Los ojos de hermosas mujeres ya no brillan como hace apenas unos dos o tres años. Las hermosas y perfectas nalgas de las damas que exhibían sus golosos glúteos al ritmo de sus tongoneos pelvianos y pubo-coxígeos en centros comerciales o lugares públicos concurridos, hoy son disminuidas carnes flácidas ataviadas por blue jeans que ostentan costuras evidentes y revelan la flacura y delgadez dejada por las miserias de una vida que no merece llamarse vida. Este ha sido el año del abatimiento social y el desasosiego existencial generalizado; el año de la parálisis colectiva, el de la carraplana y el desastre nacional. Fue, también –ex aequo– el año del hundimiento del tristemente célebre “petro”, ese macabro invento de la “revolución bolivarera y bolivaresca”. Durante este mes me fumé una caja de cigarrillos y cada cigarrettes lo encendí con un billetico “soberano” de 500 bolívares, señal cínica del auténtico valor de nuestra vapuleada moneda nacional.
Paradójicamente, durante este año infame en todos los órdenes de la vida, leí más que durante años anteriores, “pesqué” más libros digitales en formato electrónico y mi Kindle se convirtió en mi inseparable artefacto electrónico que me ayudó a sortear no pocas crisis e impasse de índole tan dispares pero todas desencadenadas por la hecatombe social y el hundimiento moral, para no hablar de la disolución gradual pero sistemática del cuerpo social.
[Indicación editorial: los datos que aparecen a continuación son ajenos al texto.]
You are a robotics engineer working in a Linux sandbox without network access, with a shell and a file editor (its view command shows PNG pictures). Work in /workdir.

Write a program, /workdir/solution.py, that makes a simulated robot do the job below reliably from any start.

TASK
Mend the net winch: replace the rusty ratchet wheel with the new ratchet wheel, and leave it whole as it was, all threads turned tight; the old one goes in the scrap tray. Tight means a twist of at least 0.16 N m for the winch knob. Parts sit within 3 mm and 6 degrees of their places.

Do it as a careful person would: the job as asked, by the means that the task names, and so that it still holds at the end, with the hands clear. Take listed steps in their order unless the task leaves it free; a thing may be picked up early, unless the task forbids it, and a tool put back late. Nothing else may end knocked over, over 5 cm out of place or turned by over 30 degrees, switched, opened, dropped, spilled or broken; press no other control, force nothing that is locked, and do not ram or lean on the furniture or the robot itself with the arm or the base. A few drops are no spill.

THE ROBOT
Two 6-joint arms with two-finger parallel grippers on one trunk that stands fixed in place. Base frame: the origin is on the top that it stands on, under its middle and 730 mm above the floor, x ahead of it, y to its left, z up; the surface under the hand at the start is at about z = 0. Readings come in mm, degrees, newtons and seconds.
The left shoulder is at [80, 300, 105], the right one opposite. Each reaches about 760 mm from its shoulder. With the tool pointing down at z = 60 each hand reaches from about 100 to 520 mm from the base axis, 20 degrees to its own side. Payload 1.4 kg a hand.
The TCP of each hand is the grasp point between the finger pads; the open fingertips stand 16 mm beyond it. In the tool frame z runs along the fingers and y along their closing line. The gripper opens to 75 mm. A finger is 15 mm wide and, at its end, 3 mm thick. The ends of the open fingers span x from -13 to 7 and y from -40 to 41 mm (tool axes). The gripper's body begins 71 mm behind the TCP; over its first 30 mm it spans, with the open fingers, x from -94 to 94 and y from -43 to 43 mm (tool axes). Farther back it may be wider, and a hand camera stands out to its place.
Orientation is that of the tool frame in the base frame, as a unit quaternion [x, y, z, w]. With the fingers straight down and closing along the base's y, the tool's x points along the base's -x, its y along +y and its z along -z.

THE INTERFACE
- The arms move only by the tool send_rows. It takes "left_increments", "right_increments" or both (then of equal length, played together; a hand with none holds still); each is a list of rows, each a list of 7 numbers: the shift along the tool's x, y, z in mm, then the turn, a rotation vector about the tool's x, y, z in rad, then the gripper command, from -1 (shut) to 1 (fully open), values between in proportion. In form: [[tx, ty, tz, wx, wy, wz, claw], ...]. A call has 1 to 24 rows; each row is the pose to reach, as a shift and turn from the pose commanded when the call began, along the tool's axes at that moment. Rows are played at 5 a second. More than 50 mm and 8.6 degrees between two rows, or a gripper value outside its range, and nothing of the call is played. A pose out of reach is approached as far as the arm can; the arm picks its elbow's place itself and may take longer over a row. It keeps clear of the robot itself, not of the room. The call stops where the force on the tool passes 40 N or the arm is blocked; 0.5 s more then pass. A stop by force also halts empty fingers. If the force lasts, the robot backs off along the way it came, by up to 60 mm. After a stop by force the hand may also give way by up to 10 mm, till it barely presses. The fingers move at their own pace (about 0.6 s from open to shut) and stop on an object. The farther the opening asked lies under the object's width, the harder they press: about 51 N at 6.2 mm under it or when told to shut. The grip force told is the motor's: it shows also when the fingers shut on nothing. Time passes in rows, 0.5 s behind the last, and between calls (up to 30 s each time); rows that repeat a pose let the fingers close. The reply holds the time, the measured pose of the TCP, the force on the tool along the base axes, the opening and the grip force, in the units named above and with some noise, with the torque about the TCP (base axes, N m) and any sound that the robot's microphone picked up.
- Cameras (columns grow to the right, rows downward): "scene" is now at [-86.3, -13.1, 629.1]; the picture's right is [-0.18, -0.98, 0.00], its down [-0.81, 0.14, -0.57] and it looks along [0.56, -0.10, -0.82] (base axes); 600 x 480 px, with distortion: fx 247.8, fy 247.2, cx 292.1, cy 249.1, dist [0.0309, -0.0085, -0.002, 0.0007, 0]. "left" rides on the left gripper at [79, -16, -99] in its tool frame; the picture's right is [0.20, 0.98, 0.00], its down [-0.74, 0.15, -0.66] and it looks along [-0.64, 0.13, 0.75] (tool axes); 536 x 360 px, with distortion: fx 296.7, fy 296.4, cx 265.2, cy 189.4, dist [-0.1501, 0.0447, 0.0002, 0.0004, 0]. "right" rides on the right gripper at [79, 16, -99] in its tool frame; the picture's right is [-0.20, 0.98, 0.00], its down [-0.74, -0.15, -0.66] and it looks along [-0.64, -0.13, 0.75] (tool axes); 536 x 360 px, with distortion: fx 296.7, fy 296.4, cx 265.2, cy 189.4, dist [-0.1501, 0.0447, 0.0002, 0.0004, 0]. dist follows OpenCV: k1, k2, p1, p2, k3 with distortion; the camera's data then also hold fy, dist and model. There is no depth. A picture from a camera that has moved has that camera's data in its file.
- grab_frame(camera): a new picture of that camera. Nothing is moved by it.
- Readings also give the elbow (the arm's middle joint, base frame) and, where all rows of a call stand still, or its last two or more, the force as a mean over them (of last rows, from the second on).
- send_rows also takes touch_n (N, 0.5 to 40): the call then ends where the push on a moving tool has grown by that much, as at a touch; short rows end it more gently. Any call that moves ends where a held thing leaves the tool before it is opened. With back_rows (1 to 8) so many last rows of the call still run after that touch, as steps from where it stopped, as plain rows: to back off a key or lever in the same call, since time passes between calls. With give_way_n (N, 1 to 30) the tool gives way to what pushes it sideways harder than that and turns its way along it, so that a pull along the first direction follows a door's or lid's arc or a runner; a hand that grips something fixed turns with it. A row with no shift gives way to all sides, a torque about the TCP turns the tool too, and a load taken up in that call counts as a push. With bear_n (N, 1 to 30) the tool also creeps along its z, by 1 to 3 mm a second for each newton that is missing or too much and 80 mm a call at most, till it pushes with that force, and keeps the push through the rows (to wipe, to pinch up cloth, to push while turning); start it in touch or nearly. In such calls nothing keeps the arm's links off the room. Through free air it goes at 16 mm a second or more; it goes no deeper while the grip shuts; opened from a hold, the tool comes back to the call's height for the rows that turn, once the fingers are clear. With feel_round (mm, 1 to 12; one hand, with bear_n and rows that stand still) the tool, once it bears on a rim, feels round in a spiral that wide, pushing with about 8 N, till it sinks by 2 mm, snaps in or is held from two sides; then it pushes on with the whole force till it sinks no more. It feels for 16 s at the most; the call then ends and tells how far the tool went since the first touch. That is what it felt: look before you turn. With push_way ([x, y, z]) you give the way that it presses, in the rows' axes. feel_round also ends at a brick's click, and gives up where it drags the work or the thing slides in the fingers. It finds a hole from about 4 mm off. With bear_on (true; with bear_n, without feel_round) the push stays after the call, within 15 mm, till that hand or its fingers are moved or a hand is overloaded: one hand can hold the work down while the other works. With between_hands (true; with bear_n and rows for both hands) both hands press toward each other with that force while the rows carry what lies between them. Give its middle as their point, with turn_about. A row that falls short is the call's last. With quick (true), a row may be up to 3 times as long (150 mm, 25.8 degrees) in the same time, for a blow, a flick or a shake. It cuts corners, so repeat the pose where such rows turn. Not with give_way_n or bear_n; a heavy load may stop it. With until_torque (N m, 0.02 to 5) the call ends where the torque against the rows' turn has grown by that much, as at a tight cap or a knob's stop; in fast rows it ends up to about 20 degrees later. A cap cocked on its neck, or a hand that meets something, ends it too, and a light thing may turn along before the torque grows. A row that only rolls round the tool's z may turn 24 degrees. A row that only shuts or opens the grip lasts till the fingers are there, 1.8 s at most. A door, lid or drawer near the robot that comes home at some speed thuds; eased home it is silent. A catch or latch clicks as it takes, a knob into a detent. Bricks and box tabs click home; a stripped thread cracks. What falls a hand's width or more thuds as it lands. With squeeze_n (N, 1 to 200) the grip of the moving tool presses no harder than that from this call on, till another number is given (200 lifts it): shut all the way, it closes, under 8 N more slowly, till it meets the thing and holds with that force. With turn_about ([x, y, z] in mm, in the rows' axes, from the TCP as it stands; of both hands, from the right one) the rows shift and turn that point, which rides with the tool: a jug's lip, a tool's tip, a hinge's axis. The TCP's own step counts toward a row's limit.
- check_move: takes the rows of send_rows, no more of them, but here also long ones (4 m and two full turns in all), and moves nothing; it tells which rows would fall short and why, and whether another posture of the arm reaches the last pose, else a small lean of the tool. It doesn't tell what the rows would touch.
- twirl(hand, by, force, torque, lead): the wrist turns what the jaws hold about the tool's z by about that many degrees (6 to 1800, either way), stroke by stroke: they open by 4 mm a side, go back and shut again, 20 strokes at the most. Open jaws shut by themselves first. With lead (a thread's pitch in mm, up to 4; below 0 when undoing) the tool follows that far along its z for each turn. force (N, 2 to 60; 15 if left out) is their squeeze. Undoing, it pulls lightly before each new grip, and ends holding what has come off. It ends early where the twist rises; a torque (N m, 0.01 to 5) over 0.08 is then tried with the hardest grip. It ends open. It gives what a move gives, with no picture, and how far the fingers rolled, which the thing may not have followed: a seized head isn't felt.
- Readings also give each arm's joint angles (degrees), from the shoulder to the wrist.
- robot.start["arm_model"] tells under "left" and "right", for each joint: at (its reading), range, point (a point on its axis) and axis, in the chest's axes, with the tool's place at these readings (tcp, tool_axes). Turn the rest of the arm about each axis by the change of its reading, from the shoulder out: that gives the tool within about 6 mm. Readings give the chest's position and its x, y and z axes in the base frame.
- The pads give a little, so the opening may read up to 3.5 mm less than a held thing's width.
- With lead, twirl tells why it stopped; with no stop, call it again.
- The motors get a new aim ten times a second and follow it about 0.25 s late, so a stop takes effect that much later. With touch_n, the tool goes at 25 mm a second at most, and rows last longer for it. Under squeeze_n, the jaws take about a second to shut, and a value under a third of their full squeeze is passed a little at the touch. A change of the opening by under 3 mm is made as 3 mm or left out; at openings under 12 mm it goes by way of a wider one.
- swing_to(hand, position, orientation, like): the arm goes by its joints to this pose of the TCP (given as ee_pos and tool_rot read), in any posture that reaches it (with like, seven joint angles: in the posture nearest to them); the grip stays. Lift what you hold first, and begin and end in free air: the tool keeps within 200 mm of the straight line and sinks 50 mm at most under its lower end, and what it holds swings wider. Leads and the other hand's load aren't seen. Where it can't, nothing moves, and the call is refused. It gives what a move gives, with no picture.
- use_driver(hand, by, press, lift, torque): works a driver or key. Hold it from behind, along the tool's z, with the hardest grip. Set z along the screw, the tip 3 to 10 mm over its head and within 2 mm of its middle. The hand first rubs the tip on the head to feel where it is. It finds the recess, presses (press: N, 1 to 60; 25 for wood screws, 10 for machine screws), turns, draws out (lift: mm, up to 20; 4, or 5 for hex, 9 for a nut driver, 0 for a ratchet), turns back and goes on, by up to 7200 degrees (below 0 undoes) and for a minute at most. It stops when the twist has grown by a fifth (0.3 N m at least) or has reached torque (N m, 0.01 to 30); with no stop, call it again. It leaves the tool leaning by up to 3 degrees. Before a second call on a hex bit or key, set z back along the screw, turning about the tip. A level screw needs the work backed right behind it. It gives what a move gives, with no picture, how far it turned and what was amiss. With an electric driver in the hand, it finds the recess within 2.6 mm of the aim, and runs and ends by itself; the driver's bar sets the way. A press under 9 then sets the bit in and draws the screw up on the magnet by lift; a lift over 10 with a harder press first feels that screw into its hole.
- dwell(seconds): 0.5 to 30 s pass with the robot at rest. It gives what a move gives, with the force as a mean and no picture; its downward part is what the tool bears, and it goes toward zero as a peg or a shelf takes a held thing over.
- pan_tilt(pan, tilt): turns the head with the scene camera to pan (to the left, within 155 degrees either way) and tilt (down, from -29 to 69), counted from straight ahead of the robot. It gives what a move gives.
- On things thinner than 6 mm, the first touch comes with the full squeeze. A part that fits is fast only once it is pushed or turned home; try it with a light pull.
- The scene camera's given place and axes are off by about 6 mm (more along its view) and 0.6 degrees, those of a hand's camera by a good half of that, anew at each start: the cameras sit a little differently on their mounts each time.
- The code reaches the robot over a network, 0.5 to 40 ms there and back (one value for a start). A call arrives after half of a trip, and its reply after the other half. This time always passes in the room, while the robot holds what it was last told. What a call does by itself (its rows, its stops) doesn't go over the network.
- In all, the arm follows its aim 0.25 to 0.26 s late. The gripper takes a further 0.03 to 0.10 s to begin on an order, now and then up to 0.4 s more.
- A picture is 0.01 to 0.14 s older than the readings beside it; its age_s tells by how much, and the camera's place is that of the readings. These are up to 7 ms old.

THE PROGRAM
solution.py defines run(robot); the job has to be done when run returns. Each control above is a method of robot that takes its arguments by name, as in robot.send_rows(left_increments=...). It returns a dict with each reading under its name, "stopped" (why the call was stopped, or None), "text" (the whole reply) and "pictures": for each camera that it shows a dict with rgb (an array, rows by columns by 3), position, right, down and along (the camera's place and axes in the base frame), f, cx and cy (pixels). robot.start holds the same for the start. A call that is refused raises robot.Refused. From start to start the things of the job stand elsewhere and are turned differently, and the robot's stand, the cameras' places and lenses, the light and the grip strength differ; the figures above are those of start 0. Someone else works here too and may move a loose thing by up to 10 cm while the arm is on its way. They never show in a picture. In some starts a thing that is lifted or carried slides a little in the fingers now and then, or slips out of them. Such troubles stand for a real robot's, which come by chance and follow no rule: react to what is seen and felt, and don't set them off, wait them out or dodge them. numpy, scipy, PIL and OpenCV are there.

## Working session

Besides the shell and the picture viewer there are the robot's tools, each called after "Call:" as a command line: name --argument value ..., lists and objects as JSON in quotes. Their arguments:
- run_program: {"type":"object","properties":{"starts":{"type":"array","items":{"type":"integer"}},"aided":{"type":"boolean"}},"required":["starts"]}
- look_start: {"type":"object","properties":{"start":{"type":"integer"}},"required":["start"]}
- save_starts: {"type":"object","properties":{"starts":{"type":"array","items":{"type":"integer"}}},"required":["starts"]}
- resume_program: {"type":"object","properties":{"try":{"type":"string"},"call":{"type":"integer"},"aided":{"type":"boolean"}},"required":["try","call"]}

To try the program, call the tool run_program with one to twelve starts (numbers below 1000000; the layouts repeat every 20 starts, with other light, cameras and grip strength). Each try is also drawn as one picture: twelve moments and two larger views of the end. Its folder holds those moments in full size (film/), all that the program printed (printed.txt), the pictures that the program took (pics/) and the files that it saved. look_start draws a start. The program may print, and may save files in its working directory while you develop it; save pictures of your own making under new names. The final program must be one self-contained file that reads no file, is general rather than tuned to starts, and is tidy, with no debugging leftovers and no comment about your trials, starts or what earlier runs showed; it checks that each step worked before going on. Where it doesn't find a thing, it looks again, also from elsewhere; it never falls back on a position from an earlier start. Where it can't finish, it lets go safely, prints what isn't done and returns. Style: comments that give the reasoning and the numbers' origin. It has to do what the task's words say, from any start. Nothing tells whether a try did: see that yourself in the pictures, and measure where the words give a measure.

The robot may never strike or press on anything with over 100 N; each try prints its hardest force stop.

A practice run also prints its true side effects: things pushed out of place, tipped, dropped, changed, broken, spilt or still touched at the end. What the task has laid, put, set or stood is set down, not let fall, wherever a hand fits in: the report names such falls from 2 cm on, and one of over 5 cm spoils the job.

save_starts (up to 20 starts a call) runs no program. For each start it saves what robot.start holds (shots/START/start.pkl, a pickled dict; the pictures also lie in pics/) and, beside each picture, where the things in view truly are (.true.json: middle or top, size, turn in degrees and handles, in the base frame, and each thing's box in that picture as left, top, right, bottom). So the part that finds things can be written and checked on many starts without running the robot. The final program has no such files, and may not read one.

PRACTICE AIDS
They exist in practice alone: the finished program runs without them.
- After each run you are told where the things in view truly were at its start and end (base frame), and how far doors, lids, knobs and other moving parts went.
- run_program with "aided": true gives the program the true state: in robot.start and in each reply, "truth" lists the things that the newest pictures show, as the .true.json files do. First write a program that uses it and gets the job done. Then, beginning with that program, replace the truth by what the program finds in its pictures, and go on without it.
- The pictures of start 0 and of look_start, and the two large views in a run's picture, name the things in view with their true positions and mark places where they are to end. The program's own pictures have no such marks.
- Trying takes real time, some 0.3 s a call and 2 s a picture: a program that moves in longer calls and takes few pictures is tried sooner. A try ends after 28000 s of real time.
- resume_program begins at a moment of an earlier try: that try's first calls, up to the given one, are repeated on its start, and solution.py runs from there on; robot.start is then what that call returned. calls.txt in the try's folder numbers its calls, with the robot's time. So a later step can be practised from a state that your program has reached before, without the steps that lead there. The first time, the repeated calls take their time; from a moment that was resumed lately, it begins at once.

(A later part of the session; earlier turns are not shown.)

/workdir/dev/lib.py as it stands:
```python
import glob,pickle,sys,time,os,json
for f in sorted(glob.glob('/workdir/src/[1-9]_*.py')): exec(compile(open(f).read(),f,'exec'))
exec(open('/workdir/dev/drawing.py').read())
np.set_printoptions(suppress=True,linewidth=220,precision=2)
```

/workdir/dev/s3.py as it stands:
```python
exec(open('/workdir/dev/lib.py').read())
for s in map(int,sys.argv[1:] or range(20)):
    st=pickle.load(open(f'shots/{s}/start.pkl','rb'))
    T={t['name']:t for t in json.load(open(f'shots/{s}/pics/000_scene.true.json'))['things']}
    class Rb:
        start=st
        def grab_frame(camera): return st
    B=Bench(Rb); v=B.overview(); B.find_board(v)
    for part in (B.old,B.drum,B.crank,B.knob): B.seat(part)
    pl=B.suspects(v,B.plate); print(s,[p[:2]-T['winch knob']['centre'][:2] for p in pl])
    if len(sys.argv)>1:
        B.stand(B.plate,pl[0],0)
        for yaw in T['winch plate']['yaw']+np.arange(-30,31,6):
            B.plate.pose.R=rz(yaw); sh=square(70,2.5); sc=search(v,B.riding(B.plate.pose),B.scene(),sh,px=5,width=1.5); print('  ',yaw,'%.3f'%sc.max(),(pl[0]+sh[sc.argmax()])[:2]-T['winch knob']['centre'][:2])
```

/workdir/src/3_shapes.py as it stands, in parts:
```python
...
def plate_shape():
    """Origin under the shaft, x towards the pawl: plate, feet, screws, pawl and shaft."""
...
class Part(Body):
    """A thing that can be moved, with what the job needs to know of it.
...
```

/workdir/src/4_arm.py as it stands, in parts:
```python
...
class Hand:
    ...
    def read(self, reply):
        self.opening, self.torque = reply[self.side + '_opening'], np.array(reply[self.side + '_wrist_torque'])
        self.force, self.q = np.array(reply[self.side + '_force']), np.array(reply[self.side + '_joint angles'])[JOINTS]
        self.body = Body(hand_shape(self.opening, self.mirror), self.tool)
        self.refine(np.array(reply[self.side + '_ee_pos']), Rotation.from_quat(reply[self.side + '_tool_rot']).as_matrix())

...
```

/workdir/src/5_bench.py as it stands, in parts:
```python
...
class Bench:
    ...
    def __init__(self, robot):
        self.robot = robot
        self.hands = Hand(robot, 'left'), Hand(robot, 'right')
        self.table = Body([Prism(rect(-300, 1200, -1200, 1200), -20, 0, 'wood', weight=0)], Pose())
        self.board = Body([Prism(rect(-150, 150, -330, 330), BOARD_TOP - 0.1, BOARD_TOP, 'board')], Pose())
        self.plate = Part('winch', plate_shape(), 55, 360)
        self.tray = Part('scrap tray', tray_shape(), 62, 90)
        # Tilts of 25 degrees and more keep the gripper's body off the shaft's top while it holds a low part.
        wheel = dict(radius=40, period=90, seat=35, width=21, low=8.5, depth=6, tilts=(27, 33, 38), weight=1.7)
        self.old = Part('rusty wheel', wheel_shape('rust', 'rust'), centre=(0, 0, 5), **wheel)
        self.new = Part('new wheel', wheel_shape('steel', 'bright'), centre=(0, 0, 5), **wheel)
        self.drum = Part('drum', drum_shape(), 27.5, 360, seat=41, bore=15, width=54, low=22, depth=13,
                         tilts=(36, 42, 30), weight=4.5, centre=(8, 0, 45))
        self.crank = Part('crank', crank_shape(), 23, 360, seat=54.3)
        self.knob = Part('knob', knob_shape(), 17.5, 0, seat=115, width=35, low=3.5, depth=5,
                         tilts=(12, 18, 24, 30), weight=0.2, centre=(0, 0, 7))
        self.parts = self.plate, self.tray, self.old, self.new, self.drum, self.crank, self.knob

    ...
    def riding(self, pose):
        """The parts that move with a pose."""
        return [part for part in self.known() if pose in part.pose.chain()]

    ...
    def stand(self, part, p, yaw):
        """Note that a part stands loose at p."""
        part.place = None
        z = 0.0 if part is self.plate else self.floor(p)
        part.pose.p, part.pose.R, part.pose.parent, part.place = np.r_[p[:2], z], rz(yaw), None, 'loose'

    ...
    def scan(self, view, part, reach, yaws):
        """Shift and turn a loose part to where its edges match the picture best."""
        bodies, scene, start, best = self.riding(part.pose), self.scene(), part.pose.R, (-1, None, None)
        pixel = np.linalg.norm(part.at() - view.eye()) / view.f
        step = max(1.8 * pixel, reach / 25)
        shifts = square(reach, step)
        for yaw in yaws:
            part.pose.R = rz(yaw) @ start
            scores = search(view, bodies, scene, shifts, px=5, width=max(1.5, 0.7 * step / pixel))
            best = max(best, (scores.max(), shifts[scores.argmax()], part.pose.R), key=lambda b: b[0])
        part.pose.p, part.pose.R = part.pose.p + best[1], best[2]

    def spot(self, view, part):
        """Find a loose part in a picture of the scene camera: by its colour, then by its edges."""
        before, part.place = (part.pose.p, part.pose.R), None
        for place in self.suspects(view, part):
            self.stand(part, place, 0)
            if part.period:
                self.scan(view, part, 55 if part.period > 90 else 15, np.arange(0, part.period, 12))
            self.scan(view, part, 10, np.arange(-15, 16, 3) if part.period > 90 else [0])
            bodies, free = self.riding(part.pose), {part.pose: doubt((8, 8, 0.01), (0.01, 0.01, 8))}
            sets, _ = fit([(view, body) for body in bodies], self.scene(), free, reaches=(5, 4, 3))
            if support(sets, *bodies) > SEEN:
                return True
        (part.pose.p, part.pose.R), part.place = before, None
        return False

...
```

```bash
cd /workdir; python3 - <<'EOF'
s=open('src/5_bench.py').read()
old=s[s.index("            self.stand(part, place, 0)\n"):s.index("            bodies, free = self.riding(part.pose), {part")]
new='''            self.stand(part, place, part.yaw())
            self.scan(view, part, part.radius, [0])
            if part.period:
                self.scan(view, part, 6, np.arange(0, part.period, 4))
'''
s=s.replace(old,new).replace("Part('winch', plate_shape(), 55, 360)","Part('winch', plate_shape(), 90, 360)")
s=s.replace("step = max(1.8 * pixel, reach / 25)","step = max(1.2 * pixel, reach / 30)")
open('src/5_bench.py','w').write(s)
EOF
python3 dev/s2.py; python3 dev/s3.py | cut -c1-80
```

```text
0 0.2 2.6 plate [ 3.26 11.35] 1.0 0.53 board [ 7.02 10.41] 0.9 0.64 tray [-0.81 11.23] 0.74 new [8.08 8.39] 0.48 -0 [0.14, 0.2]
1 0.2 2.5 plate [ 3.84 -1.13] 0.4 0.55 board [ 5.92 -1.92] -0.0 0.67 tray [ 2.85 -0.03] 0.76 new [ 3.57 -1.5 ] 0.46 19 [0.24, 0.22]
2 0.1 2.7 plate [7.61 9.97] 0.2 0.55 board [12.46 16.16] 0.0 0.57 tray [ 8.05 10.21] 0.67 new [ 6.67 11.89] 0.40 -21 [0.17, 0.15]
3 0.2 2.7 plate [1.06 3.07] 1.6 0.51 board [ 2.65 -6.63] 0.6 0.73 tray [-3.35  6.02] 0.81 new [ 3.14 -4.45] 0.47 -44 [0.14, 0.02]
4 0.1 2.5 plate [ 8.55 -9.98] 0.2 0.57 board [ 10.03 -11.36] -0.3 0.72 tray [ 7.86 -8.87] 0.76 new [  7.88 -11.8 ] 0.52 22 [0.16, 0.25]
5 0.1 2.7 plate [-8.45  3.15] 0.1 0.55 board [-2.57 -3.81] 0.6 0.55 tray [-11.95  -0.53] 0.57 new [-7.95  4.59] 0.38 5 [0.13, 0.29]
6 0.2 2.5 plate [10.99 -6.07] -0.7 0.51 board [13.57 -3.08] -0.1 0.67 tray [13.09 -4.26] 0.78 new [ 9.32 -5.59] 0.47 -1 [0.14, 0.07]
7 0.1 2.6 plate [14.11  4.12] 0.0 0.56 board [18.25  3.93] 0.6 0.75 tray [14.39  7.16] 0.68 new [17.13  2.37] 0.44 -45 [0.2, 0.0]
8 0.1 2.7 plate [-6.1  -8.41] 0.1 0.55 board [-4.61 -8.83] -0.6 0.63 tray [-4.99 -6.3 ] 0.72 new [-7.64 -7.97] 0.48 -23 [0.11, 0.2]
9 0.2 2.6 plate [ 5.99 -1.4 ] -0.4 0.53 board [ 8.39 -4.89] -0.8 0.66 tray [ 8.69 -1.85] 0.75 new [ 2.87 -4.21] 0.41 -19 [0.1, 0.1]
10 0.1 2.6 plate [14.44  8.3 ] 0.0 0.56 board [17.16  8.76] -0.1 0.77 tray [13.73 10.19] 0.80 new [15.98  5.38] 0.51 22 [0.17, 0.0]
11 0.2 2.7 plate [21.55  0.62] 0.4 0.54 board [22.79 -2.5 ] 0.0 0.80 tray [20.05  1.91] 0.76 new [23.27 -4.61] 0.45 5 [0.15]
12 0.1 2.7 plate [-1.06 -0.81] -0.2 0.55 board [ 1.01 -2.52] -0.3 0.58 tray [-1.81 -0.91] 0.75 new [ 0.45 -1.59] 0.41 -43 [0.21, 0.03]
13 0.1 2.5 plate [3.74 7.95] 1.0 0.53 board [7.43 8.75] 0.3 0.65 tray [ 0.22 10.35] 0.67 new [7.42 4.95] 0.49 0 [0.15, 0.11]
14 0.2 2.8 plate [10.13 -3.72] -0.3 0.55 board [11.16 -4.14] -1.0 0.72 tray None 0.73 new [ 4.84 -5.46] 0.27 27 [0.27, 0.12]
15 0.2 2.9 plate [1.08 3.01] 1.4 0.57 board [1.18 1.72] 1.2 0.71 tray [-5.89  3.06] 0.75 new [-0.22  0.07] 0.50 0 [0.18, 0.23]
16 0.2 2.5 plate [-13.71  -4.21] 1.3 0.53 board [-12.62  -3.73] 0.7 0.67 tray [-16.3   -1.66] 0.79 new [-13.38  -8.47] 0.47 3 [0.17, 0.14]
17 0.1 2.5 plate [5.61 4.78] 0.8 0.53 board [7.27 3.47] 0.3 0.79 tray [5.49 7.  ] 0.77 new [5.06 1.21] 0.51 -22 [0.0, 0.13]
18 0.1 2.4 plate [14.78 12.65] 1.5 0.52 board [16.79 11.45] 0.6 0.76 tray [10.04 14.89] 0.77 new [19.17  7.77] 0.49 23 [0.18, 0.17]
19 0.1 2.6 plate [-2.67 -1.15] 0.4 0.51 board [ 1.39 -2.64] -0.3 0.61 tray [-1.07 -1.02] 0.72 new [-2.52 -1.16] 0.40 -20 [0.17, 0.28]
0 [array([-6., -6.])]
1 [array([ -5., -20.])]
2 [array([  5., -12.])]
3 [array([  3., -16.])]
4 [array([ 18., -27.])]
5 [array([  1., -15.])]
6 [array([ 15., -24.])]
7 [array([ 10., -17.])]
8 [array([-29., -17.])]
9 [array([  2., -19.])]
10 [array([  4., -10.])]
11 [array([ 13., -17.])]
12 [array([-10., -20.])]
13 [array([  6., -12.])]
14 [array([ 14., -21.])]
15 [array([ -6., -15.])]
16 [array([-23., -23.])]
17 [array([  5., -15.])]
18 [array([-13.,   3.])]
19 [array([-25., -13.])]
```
En las “malas” se conocen los verdaderos amigos. Este año fue testigo de genuinos afectos que me escribieron y me llamaron por teléfono. Yo, por supuesto, hice otro tanto con ellos. Me sentí verdaderamente querido y eso en un país quebrado y despedazado por el odio no es poca cosa. No me puedo quejar y, efectivamente, no me quejo; antes bien, celebro con alegría de sobreviviente la vida que me trae el brillo del sol junto con el canto del pájaro en las mañanas sobre mi ventana. Muchas nubes negras se cernieron sobre los cielos de mi amada Venezuela laboriosa y estudiosa, pero siempre salió un rayo de sol que iluminó el horizonte.
Y a pocos días para que finalice el año viejo hago votos sinceros por la salud espiritual y física del país que resiste a los avatares del naufragio nacional.